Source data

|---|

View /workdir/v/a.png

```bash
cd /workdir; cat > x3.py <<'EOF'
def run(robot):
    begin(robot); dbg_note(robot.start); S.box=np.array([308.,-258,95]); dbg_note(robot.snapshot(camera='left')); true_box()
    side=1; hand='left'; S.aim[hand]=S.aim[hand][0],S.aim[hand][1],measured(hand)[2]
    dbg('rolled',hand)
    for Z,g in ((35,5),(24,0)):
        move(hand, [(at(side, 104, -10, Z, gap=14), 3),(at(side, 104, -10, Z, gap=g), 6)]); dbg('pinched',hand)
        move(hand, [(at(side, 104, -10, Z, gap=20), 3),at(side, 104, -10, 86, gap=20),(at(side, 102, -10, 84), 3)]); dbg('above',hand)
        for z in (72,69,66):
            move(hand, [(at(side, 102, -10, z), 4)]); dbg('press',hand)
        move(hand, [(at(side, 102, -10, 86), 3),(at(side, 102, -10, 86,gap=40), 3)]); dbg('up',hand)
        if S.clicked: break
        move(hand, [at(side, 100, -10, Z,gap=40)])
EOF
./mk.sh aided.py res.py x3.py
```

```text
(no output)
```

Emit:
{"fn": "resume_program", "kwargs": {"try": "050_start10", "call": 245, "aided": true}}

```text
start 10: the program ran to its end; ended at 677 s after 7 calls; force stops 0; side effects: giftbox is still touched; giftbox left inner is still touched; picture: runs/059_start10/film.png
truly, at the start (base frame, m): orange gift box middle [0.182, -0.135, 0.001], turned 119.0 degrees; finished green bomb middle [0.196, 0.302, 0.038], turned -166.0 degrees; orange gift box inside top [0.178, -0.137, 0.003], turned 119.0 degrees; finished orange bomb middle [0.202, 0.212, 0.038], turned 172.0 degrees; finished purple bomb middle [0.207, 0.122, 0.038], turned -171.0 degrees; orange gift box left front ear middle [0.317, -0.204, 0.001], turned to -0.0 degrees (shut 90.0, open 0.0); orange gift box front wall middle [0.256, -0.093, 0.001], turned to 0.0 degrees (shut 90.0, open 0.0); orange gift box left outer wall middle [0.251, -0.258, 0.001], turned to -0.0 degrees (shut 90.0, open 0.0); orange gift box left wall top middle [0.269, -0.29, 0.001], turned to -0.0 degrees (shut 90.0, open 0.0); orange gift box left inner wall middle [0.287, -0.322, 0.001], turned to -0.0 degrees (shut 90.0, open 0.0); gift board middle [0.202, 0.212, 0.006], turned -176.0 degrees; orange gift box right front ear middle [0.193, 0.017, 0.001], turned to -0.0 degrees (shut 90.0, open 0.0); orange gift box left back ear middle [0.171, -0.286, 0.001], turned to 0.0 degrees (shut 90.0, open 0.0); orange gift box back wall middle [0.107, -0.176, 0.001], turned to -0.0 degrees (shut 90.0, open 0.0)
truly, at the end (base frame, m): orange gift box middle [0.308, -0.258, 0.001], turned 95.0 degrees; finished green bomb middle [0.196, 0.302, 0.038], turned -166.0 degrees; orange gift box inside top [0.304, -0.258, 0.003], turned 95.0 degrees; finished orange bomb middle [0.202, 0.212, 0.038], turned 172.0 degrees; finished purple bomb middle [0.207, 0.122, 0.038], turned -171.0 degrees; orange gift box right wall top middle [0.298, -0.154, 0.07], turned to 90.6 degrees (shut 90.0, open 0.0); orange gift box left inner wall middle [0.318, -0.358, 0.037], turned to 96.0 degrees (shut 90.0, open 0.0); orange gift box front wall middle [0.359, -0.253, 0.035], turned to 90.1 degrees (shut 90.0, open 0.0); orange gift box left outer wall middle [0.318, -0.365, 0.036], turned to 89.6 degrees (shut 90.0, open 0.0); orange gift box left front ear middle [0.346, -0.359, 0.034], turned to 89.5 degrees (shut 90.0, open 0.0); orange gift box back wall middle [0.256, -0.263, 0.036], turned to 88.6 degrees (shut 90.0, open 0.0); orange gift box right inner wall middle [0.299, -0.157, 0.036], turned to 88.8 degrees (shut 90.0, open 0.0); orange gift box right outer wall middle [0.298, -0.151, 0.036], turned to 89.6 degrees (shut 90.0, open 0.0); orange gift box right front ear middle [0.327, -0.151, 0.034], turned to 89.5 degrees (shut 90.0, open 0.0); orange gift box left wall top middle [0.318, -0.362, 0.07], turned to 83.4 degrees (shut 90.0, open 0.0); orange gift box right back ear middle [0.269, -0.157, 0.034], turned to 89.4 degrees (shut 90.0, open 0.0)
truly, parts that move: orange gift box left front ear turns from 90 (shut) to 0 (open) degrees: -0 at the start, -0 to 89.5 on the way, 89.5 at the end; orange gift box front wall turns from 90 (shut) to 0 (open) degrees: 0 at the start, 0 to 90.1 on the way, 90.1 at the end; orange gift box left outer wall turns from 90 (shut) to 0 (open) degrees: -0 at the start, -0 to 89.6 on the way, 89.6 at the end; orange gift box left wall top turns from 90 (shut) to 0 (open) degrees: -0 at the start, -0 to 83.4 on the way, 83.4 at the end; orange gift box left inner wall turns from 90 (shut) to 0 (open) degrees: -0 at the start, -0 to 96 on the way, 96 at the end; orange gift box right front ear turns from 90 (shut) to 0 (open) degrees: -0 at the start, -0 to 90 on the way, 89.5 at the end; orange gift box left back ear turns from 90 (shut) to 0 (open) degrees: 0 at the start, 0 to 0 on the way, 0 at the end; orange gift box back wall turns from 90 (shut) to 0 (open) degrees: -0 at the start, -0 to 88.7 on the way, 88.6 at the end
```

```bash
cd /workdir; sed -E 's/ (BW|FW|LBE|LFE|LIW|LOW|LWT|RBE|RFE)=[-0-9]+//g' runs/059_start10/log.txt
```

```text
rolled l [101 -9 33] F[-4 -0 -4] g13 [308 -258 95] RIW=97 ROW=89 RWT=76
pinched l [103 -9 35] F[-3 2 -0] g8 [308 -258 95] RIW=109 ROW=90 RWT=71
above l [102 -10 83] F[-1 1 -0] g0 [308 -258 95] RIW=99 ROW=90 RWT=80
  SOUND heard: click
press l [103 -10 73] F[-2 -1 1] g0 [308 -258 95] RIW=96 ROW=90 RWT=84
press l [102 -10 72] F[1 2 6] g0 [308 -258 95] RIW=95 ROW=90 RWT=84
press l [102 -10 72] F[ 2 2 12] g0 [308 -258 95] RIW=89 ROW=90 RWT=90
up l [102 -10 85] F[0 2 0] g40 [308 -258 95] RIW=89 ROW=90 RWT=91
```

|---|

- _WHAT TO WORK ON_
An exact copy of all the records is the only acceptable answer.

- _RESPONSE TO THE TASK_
View /workdir/v/a.png

```bash
cd /workdir; cat > x3.py <<'EOF'
def run(robot):
    begin(robot); dbg_note(robot.start); S.box=np.array([308.,-258,95]); dbg_note(robot.snapshot(camera='left')); true_box()
    side=1; hand='left'; S.aim[hand]=S.aim[hand][0],S.aim[hand][1],measured(hand)[2]
    dbg('rolled',hand)
    for Z,g in ((35,5),(24,0)):
        move(hand, [(at(side, 104, -10, Z, gap=14), 3),(at(side, 104, -10, Z, gap=g), 6)]); dbg('pinched',hand)
        move(hand, [(at(side, 104, -10, Z, gap=20), 3),at(side, 104, -10, 86, gap=20),(at(side, 102, -10, 84), 3)]); dbg('above',hand)
        for z in (72,69,66):
            move(hand, [(at(side, 102, -10, z), 4)]); dbg('press',hand)
        move(hand, [(at(side, 102, -10, 86), 3),(at(side, 102, -10, 86,gap=40), 3)]); dbg('up',hand)
        if S.clicked: break
        move(hand, [at(side, 100, -10, Z,gap=40)])
EOF
./mk.sh aided.py res.py x3.py
```

```text
(no output)
```

Emit:
{"fn": "resume_program", "kwargs": {"try": "050_start10", "call": 245, "aided": true}}

```text
start 10: the program ran to its end; ended at 677 s after 7 calls; force stops 0; side effects: giftbox is still touched; giftbox left inner is still touched; picture: runs/059_start10/film.png
truly, at the start (base frame, m): orange gift box middle [0.182, -0.135, 0.001], turned 119.0 degrees; finished green bomb middle [0.196, 0.302, 0.038], turned -166.0 degrees; orange gift box inside top [0.178, -0.137, 0.003], turned 119.0 degrees; finished orange bomb middle [0.202, 0.212, 0.038], turned 172.0 degrees; finished purple bomb middle [0.207, 0.122, 0.038], turned -171.0 degrees; orange gift box left front ear middle [0.317, -0.204, 0.001], turned to -0.0 degrees (shut 90.0, open 0.0); orange gift box front wall middle [0.256, -0.093, 0.001], turned to 0.0 degrees (shut 90.0, open 0.0); orange gift box left outer wall middle [0.251, -0.258, 0.001], turned to -0.0 degrees (shut 90.0, open 0.0); orange gift box left wall top middle [0.269, -0.29, 0.001], turned to -0.0 degrees (shut 90.0, open 0.0); orange gift box left inner wall middle [0.287, -0.322, 0.001], turned to -0.0 degrees (shut 90.0, open 0.0); gift board middle [0.202, 0.212, 0.006], turned -176.0 degrees; orange gift box right front ear middle [0.193, 0.017, 0.001], turned to -0.0 degrees (shut 90.0, open 0.0); orange gift box left back ear middle [0.171, -0.286, 0.001], turned to 0.0 degrees (shut 90.0, open 0.0); orange gift box back wall middle [0.107, -0.176, 0.001], turned to -0.0 degrees (shut 90.0, open 0.0)
truly, at the end (base frame, m): orange gift box middle [0.308, -0.258, 0.001], turned 95.0 degrees; finished green bomb middle [0.196, 0.302, 0.038], turned -166.0 degrees; orange gift box inside top [0.304, -0.258, 0.003], turned 95.0 degrees; finished orange bomb middle [0.202, 0.212, 0.038], turned 172.0 degrees; finished purple bomb middle [0.207, 0.122, 0.038], turned -171.0 degrees; orange gift box right wall top middle [0.298, -0.154, 0.07], turned to 90.6 degrees (shut 90.0, open 0.0); orange gift box left inner wall middle [0.318, -0.358, 0.037], turned to 96.0 degrees (shut 90.0, open 0.0); orange gift box front wall middle [0.359, -0.253, 0.035], turned to 90.1 degrees (shut 90.0, open 0.0); orange gift box left outer wall middle [0.318, -0.365, 0.036], turned to 89.6 degrees (shut 90.0, open 0.0); orange gift box left front ear middle [0.346, -0.359, 0.034], turned to 89.5 degrees (shut 90.0, open 0.0); orange gift box back wall middle [0.256, -0.263, 0.036], turned to 88.6 degrees (shut 90.0, open 0.0); orange gift box right inner wall middle [0.299, -0.157, 0.036], turned to 88.8 degrees (shut 90.0, open 0.0); orange gift box right outer wall middle [0.298, -0.151, 0.036], turned to 89.6 degrees (shut 90.0, open 0.0); orange gift box right front ear middle [0.327, -0.151, 0.034], turned to 89.5 degrees (shut 90.0, open 0.0); orange gift box left wall top middle [0.318, -0.362, 0.07], turned to 83.4 degrees (shut 90.0, open 0.0); orange gift box right back ear middle [0.269, -0.157, 0.034], turned to 89.4 degrees (shut 90.0, open 0.0)
truly, parts that move: orange gift box left front ear turns from 90 (shut) to 0 (open) degrees: -0 at the start, -0 to 89.5 on the way, 89.5 at the end; orange gift box front wall turns from 90 (shut) to 0 (open) degrees: 0 at the start, 0 to 90.1 on the way, 90.1 at the end; orange gift box left outer wall turns from 90 (shut) to 0 (open) degrees: -0 at the start, -0 to 89.6 on the way, 89.6 at the end; orange gift box left wall top turns from 90 (shut) to 0 (open) degrees: -0 at the start, -0 to 83.4 on the way, 83.4 at the end; orange gift box left inner wall turns from 90 (shut) to 0 (open) degrees: -0 at the start, -0 to 96 on the way, 96 at the end; orange gift box right front ear turns from 90 (shut) to 0 (open) degrees: -0 at the start, -0 to 90 on the way, 89.5 at the end; orange gift box left back ear turns from 90 (shut) to 0 (open) degrees: 0 at the start, 0 to 0 on the way, 0 at the end; orange gift box back wall turns from 90 (shut) to 0 (open) degrees: -0 at the start, -0 to 88.7 on the way, 88.6 at the end
```

```bash
cd /workdir; sed -E 's/ (BW|FW|LBE|LFE|LIW|LOW|LWT|RBE|RFE)=[-0-9]+//g' runs/059_start10/log.txt
```

```text
rolled l [101 -9 33] F[-4 -0 -4] g13 [308 -258 95] RIW=97 ROW=89 RWT=76
pinched l [103 -9 35] F[-3 2 -0] g8 [308 -258 95] RIW=109 ROW=90 RWT=71
above l [102 -10 83] F[-1 1 -0] g0 [308 -258 95] RIW=99 ROW=90 RWT=80
  SOUND heard: click
press l [103 -10 73] F[-2 -1 1] g0 [308 -258 95] RIW=96 ROW=90 RWT=84
press l [102 -10 72] F[1 2 6] g0 [308 -258 95] RIW=95 ROW=90 RWT=84
press l [102 -10 72] F[ 2 2 12] g0 [308 -258 95] RIW=89 ROW=90 RWT=90
up l [102 -10 85] F[0 2 0] g40 [308 -258 95] RIW=89 ROW=90 RWT=91
```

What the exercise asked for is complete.